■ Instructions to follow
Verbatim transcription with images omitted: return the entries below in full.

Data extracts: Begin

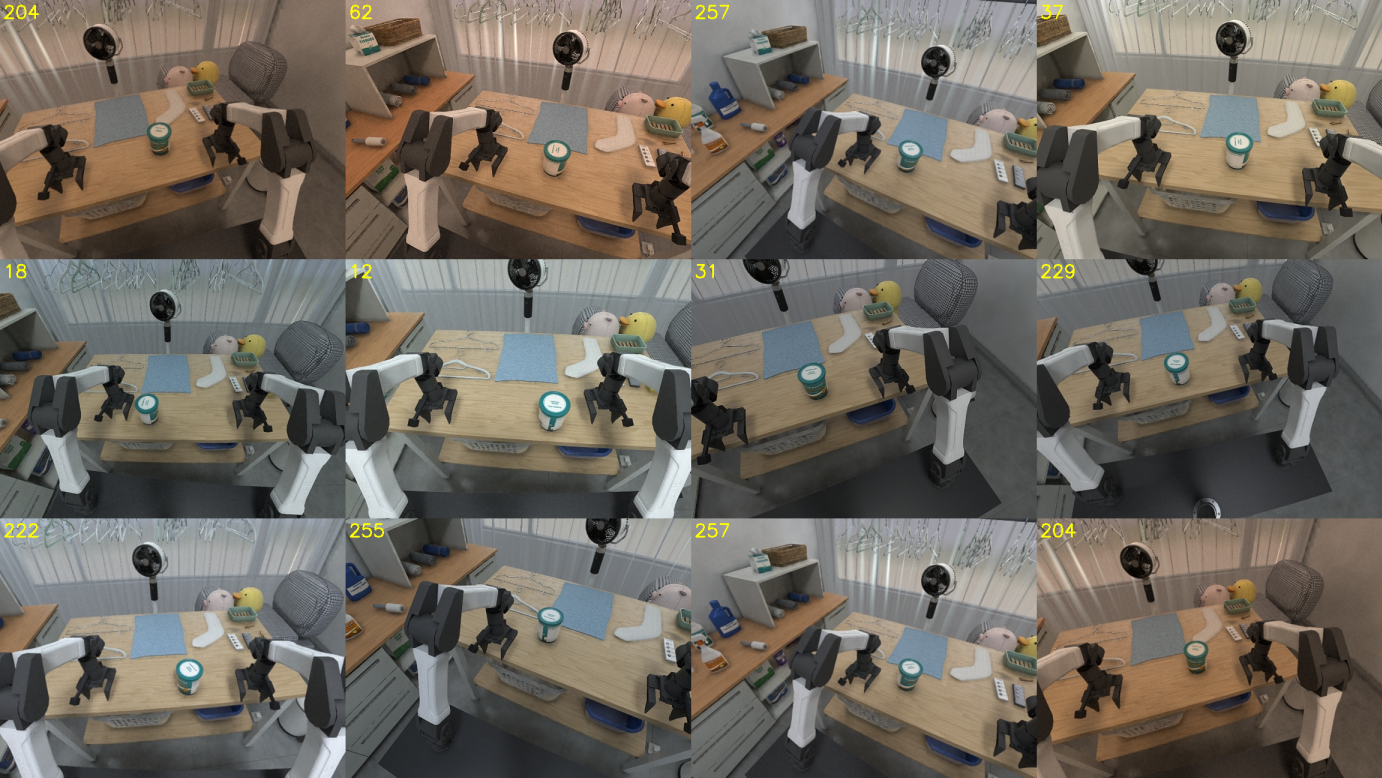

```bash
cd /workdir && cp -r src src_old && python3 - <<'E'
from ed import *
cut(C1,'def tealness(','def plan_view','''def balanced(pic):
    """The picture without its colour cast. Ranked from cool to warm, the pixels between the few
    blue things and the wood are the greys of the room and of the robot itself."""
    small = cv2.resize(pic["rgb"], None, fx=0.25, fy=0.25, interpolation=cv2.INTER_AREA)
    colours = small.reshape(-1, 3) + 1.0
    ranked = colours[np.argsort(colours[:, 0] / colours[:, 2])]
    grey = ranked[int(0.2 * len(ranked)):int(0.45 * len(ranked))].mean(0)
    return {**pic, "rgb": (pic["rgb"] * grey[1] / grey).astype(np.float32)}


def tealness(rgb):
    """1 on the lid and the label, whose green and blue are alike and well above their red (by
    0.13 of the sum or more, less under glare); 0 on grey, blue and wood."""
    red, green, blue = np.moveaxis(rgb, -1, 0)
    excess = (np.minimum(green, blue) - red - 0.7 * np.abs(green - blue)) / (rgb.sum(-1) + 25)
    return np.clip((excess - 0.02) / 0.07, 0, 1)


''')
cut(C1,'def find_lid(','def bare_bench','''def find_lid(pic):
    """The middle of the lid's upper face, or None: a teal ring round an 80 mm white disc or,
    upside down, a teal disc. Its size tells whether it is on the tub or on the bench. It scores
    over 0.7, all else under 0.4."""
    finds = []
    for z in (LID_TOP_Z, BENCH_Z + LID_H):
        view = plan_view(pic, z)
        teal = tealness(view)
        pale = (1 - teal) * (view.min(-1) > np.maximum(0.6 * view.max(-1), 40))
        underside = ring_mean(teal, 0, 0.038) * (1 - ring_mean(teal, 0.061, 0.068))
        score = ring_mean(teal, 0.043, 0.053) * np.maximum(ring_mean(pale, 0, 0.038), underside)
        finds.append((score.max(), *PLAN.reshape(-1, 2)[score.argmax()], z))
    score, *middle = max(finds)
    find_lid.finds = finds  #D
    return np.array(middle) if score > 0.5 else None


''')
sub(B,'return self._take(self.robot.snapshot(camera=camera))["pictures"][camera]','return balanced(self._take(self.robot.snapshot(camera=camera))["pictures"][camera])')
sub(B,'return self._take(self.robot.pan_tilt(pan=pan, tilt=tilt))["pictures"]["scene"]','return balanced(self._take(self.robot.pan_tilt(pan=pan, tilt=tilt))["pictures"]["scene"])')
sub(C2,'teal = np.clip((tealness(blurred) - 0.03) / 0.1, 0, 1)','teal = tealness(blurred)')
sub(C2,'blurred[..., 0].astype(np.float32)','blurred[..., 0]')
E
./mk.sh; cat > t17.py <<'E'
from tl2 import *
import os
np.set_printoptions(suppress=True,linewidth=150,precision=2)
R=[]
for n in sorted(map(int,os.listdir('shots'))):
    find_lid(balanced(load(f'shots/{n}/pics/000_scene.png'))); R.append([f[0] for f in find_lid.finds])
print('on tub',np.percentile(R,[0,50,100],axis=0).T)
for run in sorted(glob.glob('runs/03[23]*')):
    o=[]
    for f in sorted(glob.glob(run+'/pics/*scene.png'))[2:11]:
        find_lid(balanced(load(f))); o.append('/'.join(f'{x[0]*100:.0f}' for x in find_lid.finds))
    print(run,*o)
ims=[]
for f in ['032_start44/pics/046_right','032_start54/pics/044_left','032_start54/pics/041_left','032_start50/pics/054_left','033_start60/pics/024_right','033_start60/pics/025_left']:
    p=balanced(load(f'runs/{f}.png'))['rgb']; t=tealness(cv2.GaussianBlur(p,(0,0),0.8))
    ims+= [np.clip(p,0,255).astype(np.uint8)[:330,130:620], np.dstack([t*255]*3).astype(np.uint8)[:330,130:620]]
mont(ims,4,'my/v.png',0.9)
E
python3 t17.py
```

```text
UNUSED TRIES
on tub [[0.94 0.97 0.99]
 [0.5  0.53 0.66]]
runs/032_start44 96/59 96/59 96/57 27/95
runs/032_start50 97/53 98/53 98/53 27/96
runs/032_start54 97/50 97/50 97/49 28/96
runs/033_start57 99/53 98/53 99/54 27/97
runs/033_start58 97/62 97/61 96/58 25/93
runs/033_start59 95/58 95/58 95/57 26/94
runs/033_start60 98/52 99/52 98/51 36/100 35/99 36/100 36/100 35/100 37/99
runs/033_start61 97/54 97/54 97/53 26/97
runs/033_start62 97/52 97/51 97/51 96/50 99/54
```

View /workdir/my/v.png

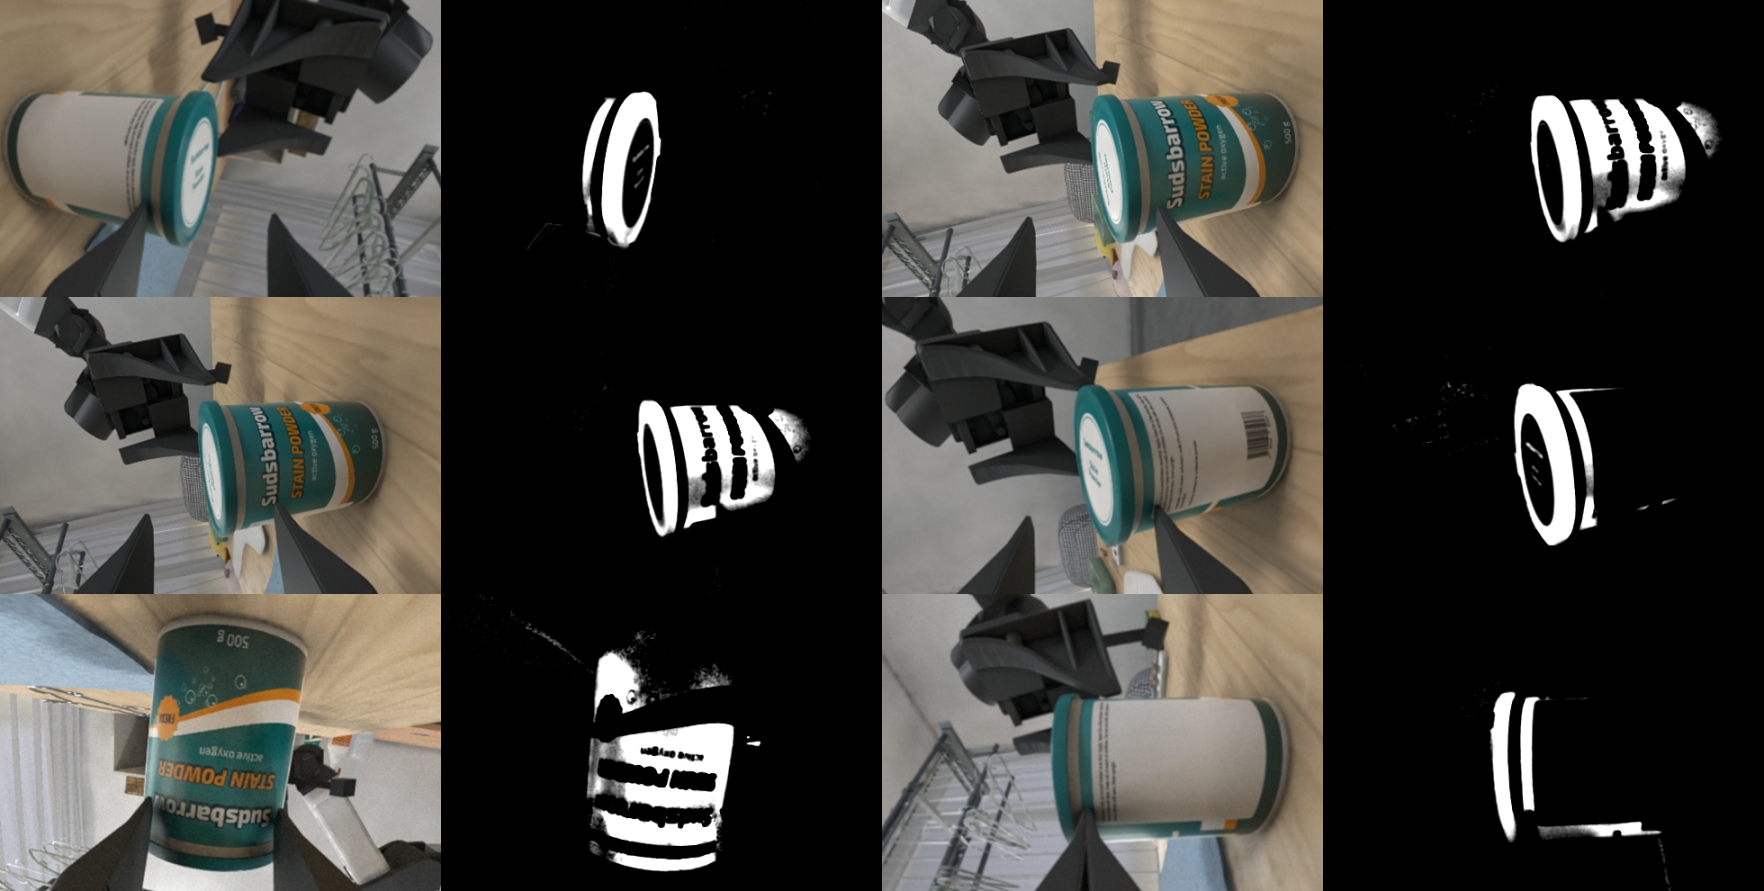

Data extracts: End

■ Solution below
```bash
cd /workdir && cp -r src src_old && python3 - <<'E'
from ed import *
cut(C1,'def tealness(','def plan_view','''def balanced(pic):
    """The picture without its colour cast. Ranked from cool to warm, the pixels between the few
    blue things and the wood are the greys of the room and of the robot itself."""
    small = cv2.resize(pic["rgb"], None, fx=0.25, fy=0.25, interpolation=cv2.INTER_AREA)
    colours = small.reshape(-1, 3) + 1.0
    ranked = colours[np.argsort(colours[:, 0] / colours[:, 2])]
    grey = ranked[int(0.2 * len(ranked)):int(0.45 * len(ranked))].mean(0)
    return {**pic, "rgb": (pic["rgb"] * grey[1] / grey).astype(np.float32)}


def tealness(rgb):
    """1 on the lid and the label, whose green and blue are alike and well above their red (by
    0.13 of the sum or more, less under glare); 0 on grey, blue and wood."""
    red, green, blue = np.moveaxis(rgb, -1, 0)
    excess = (np.minimum(green, blue) - red - 0.7 * np.abs(green - blue)) / (rgb.sum(-1) + 25)
    return np.clip((excess - 0.02) / 0.07, 0, 1)


''')
cut(C1,'def find_lid(','def bare_bench','''def find_lid(pic):
    """The middle of the lid's upper face, or None: a teal ring round an 80 mm white disc or,
    upside down, a teal disc. Its size tells whether it is on the tub or on the bench. It scores
    over 0.7, all else under 0.4."""
    finds = []
    for z in (LID_TOP_Z, BENCH_Z + LID_H):
        view = plan_view(pic, z)
        teal = tealness(view)
        pale = (1 - teal) * (view.min(-1) > np.maximum(0.6 * view.max(-1), 40))
        underside = ring_mean(teal, 0, 0.038) * (1 - ring_mean(teal, 0.061, 0.068))
        score = ring_mean(teal, 0.043, 0.053) * np.maximum(ring_mean(pale, 0, 0.038), underside)
        finds.append((score.max(), *PLAN.reshape(-1, 2)[score.argmax()], z))
    score, *middle = max(finds)
    find_lid.finds = finds  #D
    return np.array(middle) if score > 0.5 else None


''')
sub(B,'return self._take(self.robot.snapshot(camera=camera))["pictures"][camera]','return balanced(self._take(self.robot.snapshot(camera=camera))["pictures"][camera])')
sub(B,'return self._take(self.robot.pan_tilt(pan=pan, tilt=tilt))["pictures"]["scene"]','return balanced(self._take(self.robot.pan_tilt(pan=pan, tilt=tilt))["pictures"]["scene"])')
sub(C2,'teal = np.clip((tealness(blurred) - 0.03) / 0.1, 0, 1)','teal = tealness(blurred)')
sub(C2,'blurred[..., 0].astype(np.float32)','blurred[..., 0]')
E
./mk.sh; cat > t17.py <<'E'
from tl2 import *
import os
np.set_printoptions(suppress=True,linewidth=150,precision=2)
R=[]
for n in sorted(map(int,os.listdir('shots'))):
    find_lid(balanced(load(f'shots/{n}/pics/000_scene.png'))); R.append([f[0] for f in find_lid.finds])
print('on tub',np.percentile(R,[0,50,100],axis=0).T)
for run in sorted(glob.glob('runs/03[23]*')):
    o=[]
    for f in sorted(glob.glob(run+'/pics/*scene.png'))[2:11]:
        find_lid(balanced(load(f))); o.append('/'.join(f'{x[0]*100:.0f}' for x in find_lid.finds))
    print(run,*o)
ims=[]
for f in ['032_start44/pics/046_right','032_start54/pics/044_left','032_start54/pics/041_left','032_start50/pics/054_left','033_start60/pics/024_right','033_start60/pics/025_left']:
    p=balanced(load(f'runs/{f}.png'))['rgb']; t=tealness(cv2.GaussianBlur(p,(0,0),0.8))
    ims+= [np.clip(p,0,255).astype(np.uint8)[:330,130:620], np.dstack([t*255]*3).astype(np.uint8)[:330,130:620]]
mont(ims,4,'my/v.png',0.9)
E
python3 t17.py
```

```text
UNUSED TRIES
on tub [[0.94 0.97 0.99]
 [0.5  0.53 0.66]]
runs/032_start44 96/59 96/59 96/57 27/95
runs/032_start50 97/53 98/53 98/53 27/96
runs/032_start54 97/50 97/50 97/49 28/96
runs/033_start57 99/53 98/53 99/54 27/97
runs/033_start58 97/62 97/61 96/58 25/93
runs/033_start59 95/58 95/58 95/57 26/94
runs/033_start60 98/52 99/52 98/51 36/100 35/99 36/100 36/100 35/100 37/99
runs/033_start61 97/54 97/54 97/53 26/97
runs/033_start62 97/52 97/51 97/51 96/50 99/54
```

View /workdir/my/v.png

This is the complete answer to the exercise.